Requiring dominator trees for anything that wants to use assertion
information would unfortunately keep it out of instcombine, where it
would be very useful, so this is a significant problem. The
tentatively established way to solve this kind of problem is to make
the assertion return a copy of the value it is asserting a predicate
about. Something like this:

  pp = __buiiltin_assume(p, p != 0);

Then, the predicate would be asserted for pp, but not p, and it would
be anchored in the SSA graph, so the dominance properties would be
preserved implicitly, rather than requiring explicit dominance
queries. The presence of this intrinsic in the SSA graph will require
special-casing in passes like instcombine which do pattern-matching,
to avoid missing patterns.

Note that this approach doesn't automatically eliminate the problem of
anchoring the intrinsic with respect to the surrounding control flow
and side effects. Presumably, it would still be useful to let the
intrinsic appear to have side effects to achieve this, as it does in
the current patch. That will interfere with GVN, DSE, LICM, and many
other optimizations, but these problems can be special-cased around.
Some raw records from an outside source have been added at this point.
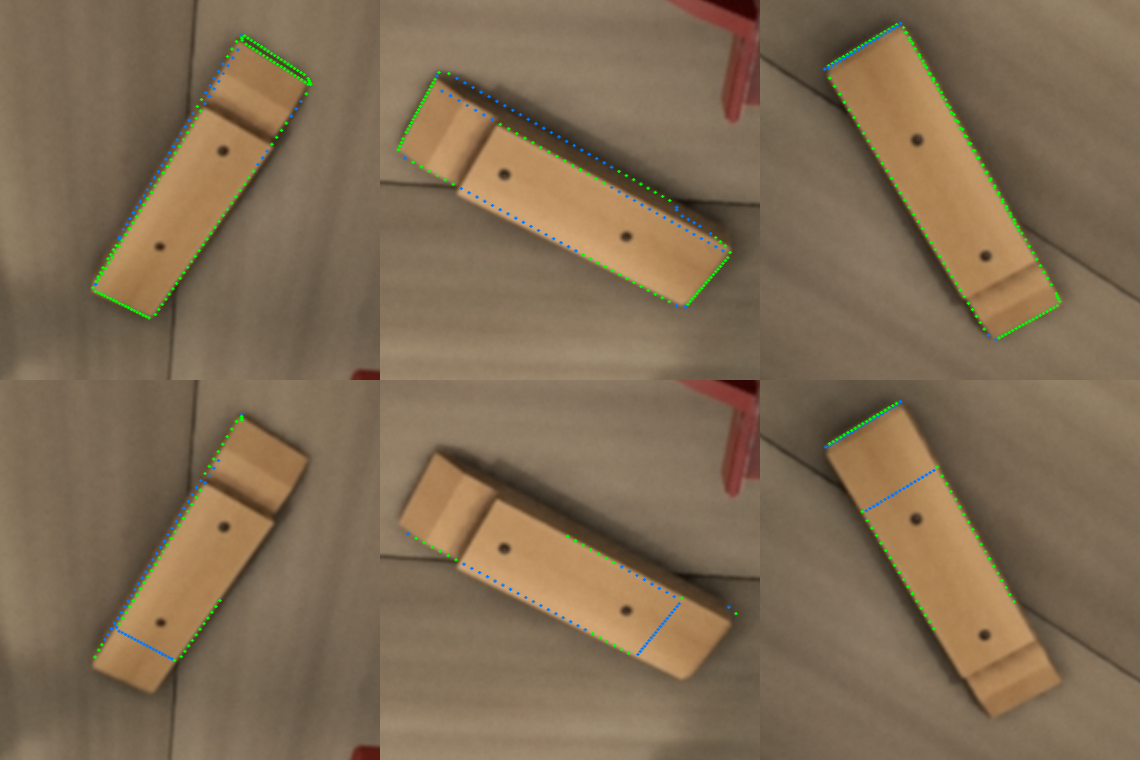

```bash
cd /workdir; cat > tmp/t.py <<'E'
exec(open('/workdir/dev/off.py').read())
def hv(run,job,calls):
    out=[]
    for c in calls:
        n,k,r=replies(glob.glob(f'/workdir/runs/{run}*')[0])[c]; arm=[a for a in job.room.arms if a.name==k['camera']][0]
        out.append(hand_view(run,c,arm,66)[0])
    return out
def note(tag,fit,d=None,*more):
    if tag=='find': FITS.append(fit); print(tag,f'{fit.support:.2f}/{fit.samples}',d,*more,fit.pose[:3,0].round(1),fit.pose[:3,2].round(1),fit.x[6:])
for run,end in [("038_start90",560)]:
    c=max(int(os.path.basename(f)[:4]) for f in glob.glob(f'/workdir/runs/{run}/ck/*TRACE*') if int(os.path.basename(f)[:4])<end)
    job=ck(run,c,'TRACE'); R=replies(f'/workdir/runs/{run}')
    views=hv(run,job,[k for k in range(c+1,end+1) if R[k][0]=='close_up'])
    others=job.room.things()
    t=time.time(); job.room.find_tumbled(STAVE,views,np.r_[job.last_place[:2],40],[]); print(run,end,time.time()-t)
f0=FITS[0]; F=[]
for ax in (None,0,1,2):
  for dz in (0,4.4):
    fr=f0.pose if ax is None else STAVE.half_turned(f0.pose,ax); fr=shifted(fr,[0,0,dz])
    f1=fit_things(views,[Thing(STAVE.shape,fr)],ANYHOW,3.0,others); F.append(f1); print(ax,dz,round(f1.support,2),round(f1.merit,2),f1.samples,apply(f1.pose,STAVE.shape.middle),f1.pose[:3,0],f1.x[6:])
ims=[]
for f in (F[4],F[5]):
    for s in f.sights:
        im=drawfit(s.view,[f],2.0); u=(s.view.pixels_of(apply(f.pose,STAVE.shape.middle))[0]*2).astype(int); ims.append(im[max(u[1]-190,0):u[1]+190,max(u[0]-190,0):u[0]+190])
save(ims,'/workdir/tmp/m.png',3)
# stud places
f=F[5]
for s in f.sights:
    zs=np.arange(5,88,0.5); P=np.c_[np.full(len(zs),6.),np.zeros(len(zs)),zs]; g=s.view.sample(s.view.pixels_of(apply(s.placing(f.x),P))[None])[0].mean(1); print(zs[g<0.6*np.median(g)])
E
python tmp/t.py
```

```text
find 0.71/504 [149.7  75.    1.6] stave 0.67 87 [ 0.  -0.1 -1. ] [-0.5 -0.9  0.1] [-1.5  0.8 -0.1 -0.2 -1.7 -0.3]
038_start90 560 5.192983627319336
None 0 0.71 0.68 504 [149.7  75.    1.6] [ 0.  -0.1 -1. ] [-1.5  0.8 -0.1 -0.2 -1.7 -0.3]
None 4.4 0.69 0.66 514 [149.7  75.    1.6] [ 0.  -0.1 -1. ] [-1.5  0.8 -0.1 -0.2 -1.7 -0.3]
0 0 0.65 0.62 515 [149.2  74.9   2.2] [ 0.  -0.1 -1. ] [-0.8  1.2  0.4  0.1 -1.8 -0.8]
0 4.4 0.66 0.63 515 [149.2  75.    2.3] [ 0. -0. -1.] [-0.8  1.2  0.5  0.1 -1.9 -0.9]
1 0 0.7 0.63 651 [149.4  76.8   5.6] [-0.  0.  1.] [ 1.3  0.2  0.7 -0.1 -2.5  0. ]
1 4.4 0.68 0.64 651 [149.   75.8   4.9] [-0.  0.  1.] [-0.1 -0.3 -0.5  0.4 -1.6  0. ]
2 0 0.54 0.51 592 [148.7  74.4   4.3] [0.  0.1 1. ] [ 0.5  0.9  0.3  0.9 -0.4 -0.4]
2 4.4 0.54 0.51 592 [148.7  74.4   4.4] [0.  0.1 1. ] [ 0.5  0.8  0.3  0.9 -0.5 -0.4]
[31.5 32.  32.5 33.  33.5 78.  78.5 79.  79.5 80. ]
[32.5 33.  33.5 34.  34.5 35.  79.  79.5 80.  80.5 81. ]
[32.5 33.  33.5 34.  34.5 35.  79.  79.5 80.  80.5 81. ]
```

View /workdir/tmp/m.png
The other big topic to discuss in this patch is ephemeral values. This
would be a significant landmark change.

Ephemeral values add uses of values to the program which wouldn't
otherwise be there. This has its purpose of course, but also its
downsides, as it will interfere with use_empty() and hasOneUse()
optimizations (much of instcombine, etc.). It could easily be a
dickens for indvars and lsr, unless, again, it gets the right
special-case handling. It'll need special-casing in several analyses
which walk def-use lists. The new EphemeralValues analysis pass will
make the special-casing less painful, but it's still a value map that
has to be passed around and kept current.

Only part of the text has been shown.